Leichenhof und Modergeruch

Die ersten schriftlichen Quellen über den Rothwald findet man ab 1330, als Herzog Albrecht II den Kartäusermönchen mehr als 30.000 Hektar Wald in den heutigen Gemeindegebieten von Gaming, Scheibbs und Lunz am See übertrug. Damals gab es noch 2.700 Hektar Urwald. 450 Jahre lang verwalteten die Glaubensbrüder das Gebiet, sie betrieben vor allem Holzwirtschaft für Brennholz und für Holzkohle für die Eisenerzindustrie.

Dass der Urwald während dieser Zeit um nur 530 Hektar auf 2.170 Hektar schrumpfte, ist zum einen auf die Topografie zurückzuführen: Der Urwald liegt in einem schwer zugänglichen Kessel und seine Bäche führen in der Regel zu wenig Wasser um Baumstämme damit zu transportieren. Zum anderen schützte ein Jahrhunderte lang währender Streit mit dem steirischen Stift Admont um Wassernutzungsrechte den Urwald. Er verhinderte den Transport von Holz über Klausen durch das Gebiet der Steirer.

Wasserfall
Rothschildhaus
Ameisenhügel
Unterholz
Landschaft

Josef II beendete den Streit. 1782 enteignete er den kontemplativen Kartäuserorden und stellte den Wald in staatliche Verwaltung. Als er 1825 privatisiert wurde, waren noch 1.520 Hektar Urwald über.

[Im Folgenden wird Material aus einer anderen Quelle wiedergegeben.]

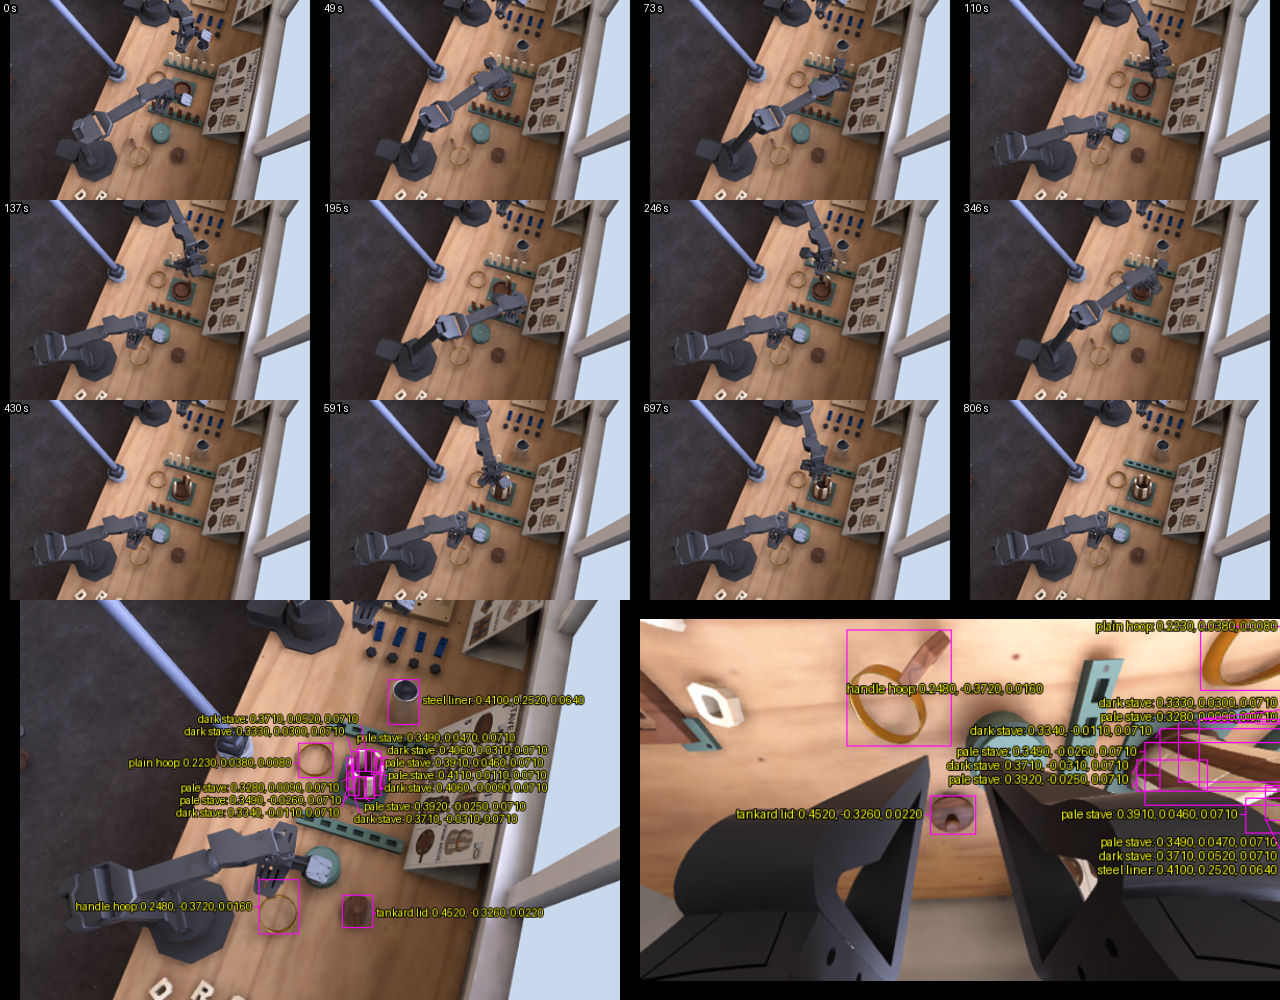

Unter dem neuen Inhaber Graf Albert Festetics de Tolna schrumpfte er allerdings gewaltig: innerhalb von 44 Jahren um mehr als die Hälfte.

Die intensive Rodung setzte sich nach dem Tod des Eigentümers fort, der Besitz ging 1869 an die Aktiengesellschaft für Forstindustrie: Sie ließ 420 Hektar stehen. Sechs Jahre später folgte der Bankrott, die Besitzungen kaufte einer der Aktionäre der Forstindustrie-AG, der Bankier Albert Rothschild.

Moos am Stamm
Ameisenhügel
Zunderschwamm
Gemeines Weißmoos

Der Naturromantiker und Jäger Rothschild verfügte, die Urwaldreste sich selbst zu überlassen. Doch die Konservierung trug ihm Häme und Unverständnis ein. Naturwälder galten als unzivilisiert, als Sinnbild für ungezügelte Natur. So schrieb damals dazu ein Forstfachmann, es herrsche im Urwald Rothwald „… Leichenhof, gebrochene Kraft und Modergeruch, Verkommenheit“ vor, „wie überall dort, wo die ordnende Hand des Menschen nicht hinkommt“.

1938 „arisierten“ die Nationalsozialisten Rothschilds Besitz, 1942 stellten sie den Urwald unter Naturschutz. Nach 1945 erhielt die Familie Rothschild ihren Waldbesitz zurück, einen Teil davon kauften die Bundesforste. Der Schutz des Urwaldes blieb aufrecht, 1997 wurde er offiziell und dauerhaft von jeglicher Nutzung ausgenommen. "Und so lange wir ein Rechtsstaat sind", sagt Ranger Zehetner, „wird das auch so bleiben!"